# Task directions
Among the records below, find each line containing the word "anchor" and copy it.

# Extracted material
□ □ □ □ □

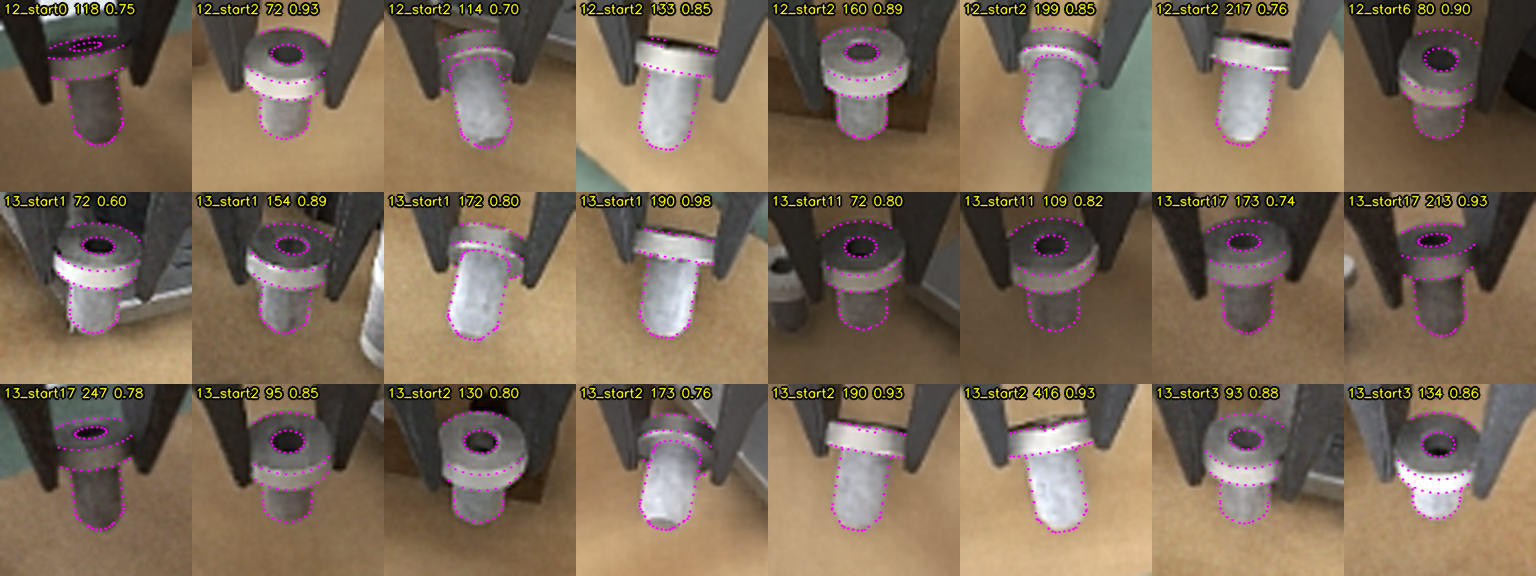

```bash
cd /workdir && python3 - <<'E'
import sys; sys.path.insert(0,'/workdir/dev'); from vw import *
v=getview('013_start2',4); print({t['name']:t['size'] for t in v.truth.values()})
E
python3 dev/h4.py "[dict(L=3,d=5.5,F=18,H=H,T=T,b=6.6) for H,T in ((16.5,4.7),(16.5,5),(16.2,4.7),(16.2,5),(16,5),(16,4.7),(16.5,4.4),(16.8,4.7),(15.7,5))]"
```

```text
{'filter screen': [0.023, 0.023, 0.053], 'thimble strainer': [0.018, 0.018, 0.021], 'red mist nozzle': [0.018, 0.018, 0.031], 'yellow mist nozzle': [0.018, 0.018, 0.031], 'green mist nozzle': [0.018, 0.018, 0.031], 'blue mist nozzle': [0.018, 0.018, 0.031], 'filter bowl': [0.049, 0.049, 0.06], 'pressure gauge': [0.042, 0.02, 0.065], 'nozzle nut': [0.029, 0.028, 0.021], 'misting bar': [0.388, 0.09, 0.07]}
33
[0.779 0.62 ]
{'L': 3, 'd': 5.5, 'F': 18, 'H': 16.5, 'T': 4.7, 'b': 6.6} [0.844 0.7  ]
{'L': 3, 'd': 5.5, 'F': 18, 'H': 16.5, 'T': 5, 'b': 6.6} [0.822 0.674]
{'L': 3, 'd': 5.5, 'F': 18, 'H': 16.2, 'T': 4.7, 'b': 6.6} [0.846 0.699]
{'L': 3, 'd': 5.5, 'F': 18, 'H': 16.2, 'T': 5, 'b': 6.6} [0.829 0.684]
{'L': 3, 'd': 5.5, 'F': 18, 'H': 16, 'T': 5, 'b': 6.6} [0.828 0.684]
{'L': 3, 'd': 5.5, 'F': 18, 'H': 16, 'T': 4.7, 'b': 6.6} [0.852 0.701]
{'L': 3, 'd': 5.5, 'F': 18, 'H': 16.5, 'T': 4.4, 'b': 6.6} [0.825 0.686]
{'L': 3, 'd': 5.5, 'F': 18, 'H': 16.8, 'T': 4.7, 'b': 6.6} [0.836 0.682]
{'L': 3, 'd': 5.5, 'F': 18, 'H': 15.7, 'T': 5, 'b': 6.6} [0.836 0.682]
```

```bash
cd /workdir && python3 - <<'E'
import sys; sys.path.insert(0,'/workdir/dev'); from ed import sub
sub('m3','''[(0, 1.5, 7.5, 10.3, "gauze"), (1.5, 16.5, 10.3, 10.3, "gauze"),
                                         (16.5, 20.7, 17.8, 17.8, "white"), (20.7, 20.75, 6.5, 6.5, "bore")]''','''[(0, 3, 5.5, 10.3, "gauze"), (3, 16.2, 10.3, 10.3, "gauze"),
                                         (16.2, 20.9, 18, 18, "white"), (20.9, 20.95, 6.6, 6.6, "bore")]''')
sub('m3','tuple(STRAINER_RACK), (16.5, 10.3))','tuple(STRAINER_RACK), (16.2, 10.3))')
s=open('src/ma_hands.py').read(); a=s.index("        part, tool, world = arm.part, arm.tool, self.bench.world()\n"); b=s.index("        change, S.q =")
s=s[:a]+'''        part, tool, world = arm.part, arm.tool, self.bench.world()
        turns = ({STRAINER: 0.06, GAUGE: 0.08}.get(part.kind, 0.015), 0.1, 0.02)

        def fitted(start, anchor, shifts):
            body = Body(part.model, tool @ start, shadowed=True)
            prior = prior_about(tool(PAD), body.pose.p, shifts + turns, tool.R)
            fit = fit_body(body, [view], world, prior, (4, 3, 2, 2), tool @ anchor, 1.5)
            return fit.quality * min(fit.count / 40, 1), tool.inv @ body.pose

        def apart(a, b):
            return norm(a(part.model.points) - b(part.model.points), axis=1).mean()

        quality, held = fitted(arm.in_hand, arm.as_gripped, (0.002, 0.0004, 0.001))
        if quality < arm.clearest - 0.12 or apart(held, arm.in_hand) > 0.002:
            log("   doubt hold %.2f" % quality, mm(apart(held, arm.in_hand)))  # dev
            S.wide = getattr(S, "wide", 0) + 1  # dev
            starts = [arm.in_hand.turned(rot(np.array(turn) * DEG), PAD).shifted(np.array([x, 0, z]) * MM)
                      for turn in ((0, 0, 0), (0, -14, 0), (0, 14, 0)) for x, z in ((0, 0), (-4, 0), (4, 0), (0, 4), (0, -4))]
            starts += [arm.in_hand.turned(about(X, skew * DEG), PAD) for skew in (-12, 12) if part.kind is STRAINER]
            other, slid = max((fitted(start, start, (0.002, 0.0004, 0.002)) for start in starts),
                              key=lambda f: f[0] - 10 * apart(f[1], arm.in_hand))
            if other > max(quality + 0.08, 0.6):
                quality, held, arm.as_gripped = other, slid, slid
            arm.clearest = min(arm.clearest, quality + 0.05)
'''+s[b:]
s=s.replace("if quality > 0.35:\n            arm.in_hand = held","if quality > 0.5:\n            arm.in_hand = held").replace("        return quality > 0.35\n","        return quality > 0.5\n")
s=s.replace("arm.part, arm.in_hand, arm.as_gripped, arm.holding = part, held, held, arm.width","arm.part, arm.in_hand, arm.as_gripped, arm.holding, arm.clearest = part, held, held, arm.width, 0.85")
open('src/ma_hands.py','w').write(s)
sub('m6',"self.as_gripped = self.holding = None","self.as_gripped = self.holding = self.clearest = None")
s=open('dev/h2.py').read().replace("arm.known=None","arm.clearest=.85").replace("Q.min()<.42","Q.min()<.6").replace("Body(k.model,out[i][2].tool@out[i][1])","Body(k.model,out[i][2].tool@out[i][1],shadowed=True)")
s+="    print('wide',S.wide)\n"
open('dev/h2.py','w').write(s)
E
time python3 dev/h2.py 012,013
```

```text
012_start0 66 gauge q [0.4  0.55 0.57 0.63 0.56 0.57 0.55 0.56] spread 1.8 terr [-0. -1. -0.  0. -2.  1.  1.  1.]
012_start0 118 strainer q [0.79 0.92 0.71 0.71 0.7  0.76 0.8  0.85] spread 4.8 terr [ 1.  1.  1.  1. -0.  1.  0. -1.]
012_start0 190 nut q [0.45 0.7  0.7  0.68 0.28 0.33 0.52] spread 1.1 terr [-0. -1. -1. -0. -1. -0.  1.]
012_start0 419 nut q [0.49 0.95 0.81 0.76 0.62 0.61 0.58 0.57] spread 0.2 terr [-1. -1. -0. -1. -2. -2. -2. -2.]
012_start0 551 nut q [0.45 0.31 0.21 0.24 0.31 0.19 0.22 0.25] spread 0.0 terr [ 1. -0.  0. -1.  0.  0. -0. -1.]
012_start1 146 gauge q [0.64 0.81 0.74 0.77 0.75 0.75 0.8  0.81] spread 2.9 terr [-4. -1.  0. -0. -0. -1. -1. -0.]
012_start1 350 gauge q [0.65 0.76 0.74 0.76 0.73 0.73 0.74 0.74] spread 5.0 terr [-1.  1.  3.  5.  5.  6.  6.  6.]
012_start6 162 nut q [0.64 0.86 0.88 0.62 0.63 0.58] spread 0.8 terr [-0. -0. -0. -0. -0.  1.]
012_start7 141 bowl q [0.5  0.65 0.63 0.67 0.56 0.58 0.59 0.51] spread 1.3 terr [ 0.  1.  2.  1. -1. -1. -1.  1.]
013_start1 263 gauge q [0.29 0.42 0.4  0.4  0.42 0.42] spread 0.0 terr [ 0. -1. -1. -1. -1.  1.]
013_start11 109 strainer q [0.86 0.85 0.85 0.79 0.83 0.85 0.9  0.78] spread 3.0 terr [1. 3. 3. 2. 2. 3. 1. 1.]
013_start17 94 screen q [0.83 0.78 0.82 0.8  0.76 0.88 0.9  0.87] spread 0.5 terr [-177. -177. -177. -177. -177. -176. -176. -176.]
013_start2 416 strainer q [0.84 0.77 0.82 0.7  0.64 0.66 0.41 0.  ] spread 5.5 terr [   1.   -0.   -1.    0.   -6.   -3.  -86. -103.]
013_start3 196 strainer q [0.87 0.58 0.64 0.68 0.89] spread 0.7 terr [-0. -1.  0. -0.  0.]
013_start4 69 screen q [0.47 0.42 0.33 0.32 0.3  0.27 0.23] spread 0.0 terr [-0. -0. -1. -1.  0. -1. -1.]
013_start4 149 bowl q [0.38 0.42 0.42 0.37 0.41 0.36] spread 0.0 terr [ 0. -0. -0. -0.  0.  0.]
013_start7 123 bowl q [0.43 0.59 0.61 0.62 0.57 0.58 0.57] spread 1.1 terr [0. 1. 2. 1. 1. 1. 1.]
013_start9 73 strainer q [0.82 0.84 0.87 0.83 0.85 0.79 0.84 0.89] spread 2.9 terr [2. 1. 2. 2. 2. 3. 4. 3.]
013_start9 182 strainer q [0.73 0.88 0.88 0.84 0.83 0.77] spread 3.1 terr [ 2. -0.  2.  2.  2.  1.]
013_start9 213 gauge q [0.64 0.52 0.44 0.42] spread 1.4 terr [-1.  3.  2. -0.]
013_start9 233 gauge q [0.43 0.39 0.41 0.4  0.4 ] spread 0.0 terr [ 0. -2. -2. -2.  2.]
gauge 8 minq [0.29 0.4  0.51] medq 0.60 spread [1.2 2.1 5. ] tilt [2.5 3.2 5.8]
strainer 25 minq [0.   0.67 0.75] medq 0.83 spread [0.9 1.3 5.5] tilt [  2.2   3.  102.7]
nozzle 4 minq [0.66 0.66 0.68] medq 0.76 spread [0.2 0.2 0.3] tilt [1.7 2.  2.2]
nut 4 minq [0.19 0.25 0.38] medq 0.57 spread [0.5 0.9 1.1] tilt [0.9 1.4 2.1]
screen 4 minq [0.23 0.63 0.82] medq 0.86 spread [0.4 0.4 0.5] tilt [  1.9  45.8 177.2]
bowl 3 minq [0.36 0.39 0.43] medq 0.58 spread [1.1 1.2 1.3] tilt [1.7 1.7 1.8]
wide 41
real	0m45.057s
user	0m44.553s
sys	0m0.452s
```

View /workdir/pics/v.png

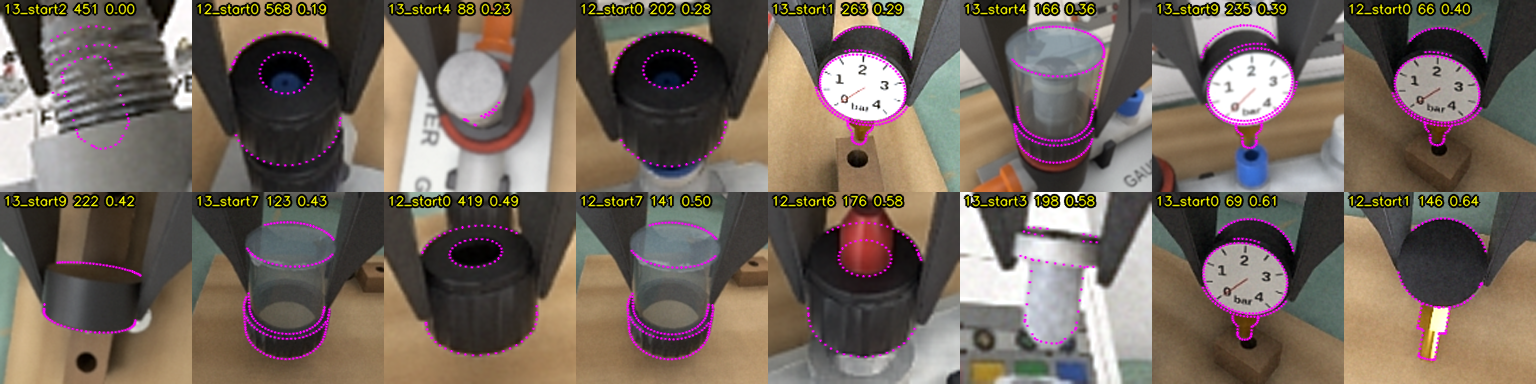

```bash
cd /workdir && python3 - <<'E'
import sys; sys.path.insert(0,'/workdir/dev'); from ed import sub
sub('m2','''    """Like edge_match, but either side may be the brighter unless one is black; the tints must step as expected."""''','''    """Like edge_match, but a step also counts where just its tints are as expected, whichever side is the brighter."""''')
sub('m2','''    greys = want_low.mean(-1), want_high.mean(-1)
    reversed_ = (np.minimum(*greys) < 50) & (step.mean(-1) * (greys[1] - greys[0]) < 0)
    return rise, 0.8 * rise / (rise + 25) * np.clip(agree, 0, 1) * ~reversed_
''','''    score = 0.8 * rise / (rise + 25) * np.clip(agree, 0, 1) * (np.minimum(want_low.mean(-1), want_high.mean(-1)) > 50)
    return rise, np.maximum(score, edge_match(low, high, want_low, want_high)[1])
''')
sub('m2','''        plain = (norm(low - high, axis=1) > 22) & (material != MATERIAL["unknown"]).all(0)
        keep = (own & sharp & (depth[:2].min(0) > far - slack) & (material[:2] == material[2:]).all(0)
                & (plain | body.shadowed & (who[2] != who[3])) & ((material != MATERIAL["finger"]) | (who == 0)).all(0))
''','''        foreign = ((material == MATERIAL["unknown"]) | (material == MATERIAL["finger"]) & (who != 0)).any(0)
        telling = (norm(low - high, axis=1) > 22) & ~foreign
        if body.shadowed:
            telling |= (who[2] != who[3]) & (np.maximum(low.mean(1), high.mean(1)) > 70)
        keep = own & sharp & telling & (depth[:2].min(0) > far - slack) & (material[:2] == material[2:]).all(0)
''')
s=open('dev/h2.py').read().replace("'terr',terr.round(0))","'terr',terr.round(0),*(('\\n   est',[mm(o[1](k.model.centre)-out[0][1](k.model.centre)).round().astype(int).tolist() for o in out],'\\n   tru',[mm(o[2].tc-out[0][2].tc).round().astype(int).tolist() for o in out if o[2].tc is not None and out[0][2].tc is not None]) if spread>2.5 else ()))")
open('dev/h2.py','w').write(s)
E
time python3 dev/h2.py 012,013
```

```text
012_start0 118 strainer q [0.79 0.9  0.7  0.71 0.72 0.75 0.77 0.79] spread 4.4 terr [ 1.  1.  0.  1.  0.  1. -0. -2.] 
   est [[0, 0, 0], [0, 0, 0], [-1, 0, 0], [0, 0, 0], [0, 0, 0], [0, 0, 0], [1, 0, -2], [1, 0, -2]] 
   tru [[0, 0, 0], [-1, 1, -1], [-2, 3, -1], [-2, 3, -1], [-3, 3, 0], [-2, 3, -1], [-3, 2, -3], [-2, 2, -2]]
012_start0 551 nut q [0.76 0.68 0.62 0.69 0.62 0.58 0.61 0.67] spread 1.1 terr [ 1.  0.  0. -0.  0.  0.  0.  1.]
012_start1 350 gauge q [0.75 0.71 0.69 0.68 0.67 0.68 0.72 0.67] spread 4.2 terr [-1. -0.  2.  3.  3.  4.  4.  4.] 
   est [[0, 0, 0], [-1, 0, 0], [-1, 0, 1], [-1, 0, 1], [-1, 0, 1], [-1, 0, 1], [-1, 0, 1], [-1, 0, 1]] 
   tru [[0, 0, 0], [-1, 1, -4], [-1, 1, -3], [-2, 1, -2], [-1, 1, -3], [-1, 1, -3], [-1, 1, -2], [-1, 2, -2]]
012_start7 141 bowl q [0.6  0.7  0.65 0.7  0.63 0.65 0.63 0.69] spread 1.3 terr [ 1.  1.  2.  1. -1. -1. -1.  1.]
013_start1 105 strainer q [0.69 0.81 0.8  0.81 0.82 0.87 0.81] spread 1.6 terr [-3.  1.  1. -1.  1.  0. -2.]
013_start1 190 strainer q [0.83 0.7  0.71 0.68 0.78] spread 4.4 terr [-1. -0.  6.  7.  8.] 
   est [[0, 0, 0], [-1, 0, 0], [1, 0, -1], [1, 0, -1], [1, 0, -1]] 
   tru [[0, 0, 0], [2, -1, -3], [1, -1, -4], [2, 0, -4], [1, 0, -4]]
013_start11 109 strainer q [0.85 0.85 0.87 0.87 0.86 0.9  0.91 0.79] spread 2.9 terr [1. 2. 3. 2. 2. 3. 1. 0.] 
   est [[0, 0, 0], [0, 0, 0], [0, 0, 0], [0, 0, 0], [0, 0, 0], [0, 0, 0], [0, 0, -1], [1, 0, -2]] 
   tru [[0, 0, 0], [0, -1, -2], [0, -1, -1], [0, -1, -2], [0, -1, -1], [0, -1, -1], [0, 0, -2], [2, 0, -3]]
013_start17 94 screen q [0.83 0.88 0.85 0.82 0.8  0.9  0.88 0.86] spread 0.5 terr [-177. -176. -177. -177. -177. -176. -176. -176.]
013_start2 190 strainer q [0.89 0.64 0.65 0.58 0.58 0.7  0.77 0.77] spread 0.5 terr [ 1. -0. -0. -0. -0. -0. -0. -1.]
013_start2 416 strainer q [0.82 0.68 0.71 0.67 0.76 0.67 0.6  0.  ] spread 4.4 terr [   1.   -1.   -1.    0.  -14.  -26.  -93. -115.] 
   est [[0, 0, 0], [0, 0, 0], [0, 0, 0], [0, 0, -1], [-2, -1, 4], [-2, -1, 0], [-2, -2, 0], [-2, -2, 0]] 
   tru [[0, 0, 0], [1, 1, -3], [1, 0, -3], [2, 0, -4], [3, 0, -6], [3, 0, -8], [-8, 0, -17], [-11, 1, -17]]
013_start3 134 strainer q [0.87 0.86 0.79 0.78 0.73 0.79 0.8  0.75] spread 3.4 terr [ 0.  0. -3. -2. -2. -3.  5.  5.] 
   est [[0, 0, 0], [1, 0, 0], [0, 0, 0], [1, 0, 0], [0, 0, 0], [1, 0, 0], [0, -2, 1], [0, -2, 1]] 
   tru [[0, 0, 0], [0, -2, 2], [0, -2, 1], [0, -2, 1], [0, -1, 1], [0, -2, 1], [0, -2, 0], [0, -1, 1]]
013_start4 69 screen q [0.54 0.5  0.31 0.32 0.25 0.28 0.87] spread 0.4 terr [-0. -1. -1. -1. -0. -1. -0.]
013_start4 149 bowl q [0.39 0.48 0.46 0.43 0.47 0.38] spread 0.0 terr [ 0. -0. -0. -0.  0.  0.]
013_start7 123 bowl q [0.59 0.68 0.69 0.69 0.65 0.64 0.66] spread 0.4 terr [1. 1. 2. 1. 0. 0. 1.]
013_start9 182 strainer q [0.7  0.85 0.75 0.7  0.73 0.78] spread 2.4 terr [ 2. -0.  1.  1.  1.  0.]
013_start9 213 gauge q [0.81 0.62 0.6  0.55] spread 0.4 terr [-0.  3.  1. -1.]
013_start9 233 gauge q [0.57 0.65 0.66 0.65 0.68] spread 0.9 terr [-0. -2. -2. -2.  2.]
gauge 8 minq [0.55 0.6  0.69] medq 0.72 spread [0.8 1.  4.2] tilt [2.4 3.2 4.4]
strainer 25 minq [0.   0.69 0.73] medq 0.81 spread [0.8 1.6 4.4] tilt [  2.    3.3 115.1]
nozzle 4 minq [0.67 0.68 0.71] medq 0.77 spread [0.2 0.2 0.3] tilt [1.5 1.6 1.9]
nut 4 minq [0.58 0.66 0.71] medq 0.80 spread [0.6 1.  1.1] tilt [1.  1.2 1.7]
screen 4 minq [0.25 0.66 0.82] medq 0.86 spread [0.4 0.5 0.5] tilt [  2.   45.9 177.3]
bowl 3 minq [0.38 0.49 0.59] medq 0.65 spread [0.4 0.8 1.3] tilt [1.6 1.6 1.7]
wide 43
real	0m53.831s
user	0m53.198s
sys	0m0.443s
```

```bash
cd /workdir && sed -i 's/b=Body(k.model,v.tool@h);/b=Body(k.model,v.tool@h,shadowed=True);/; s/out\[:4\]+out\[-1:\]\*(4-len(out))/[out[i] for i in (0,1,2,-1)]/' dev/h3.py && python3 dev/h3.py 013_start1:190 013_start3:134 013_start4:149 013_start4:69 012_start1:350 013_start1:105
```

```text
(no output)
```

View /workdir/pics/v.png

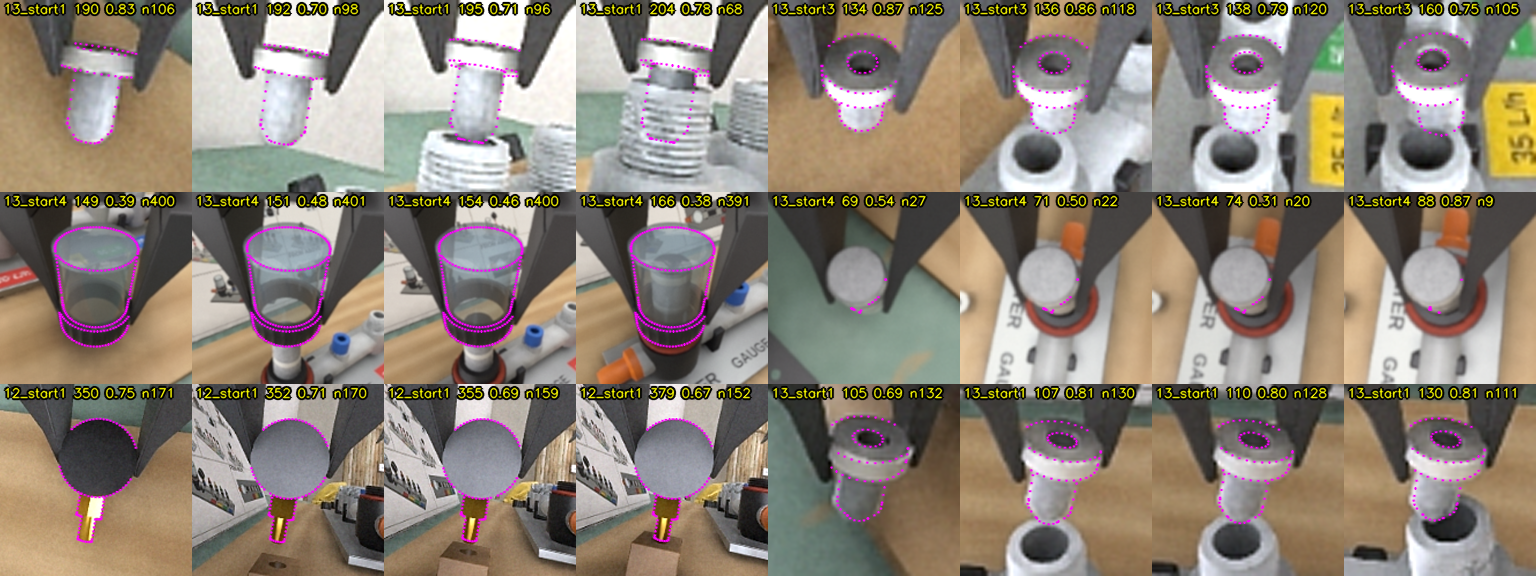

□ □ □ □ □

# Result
        def fitted(start, anchor, shifts):
            fit = fit_body(body, [view], world, prior, (4, 3, 2, 2), tool @ anchor, 1.5)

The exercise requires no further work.